El pequeño detectó la lata a unos diez pasos, a la altura de la plaza de la Victoria. Hasta el momento había dado patadas a un tetrabric pisoteado, a una bolsa de papel rota, a un limón podrido y a una caja de cartón vacía que, con enorme placer, consiguió mandar tres tiendas más allá. Aún no había ninguna lata en su repertorio. Echó un rápido vistazo al tipo sentado en la acera detrás del bote, con la cabeza vencida a un lado y los ojos cerrados. Llevaba unos tejanos raídos y una camisa a cuadros. Del cuello le colgaba un rótulo de cartón.
El chico siguió caminando como si nada. Debido a los movimientos bruscos se le había subido la camiseta, revelando una barriga hipertrófica en miniatura. Al siguiente paso, alzó la vista hacia la torre de la compañía telefónica mientras rozaba, casi por azar, la lata con la punta del pie. El golpe fue suave aunque artero, con efecto, de los que consiguen engañar al más experto de los guardametas. El bote giró un par de veces sobre su eje, se volcó y las monedas se desparramaron por el suelo. El chico no se detuvo a disfrutar del resultado de su patada, sino que echó a correr tras su madre, como corre el jugador después de marcar un gol. Así se perdió la oportunidad de leer el rótulo que colgaba del cuello del tipo con un cordel plateado, de los que se utilizan para atar ramos de flores o cajas de bombones: «Soy serbio de Bosnia y tengo hambre.»

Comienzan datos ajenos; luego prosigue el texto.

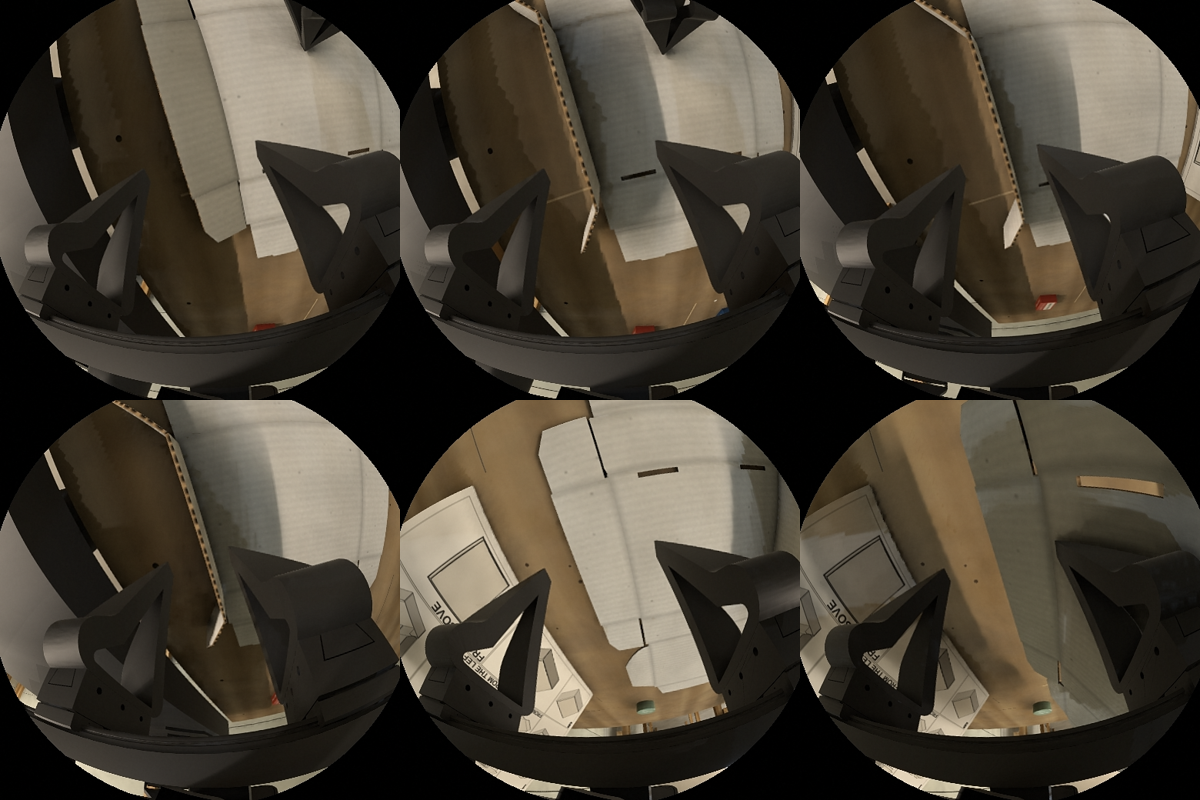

El sonido metálico despertó al serbio de Bosnia. Como no había visto la patada del chico, se preguntó cómo se había volcado el tarro. Lo levantó y empezó a recoger las monedas. No habían ido a parar lejos, sólo una fue rodando de canto hacia la avenida Tres de Septiembre, hasta topar con un pie femenino enfundado en una sandalia. La mujer que cogió la moneda rondaría los setenta, una pieza de museo de la época en que la plaza de la Victoria era el orgullo de la burguesía ateniense. Echó una mirada iracunda a la otra mujer, aunque ésta seguía su camino indiferente a la hazaña de su hijo.
– ¡Desde luego, señora, podría enseñar a su crío a pedir perdón! -dijo en voz lo bastante alta para que la oyeran los transeúntes más cercanos, pero no la madre del crío en cuestión.
Se acercó a la lata y, en el momento de echar dentro la moneda, se fijó en el rótulo: «Soy serbio de Bosnia y tengo hambre.»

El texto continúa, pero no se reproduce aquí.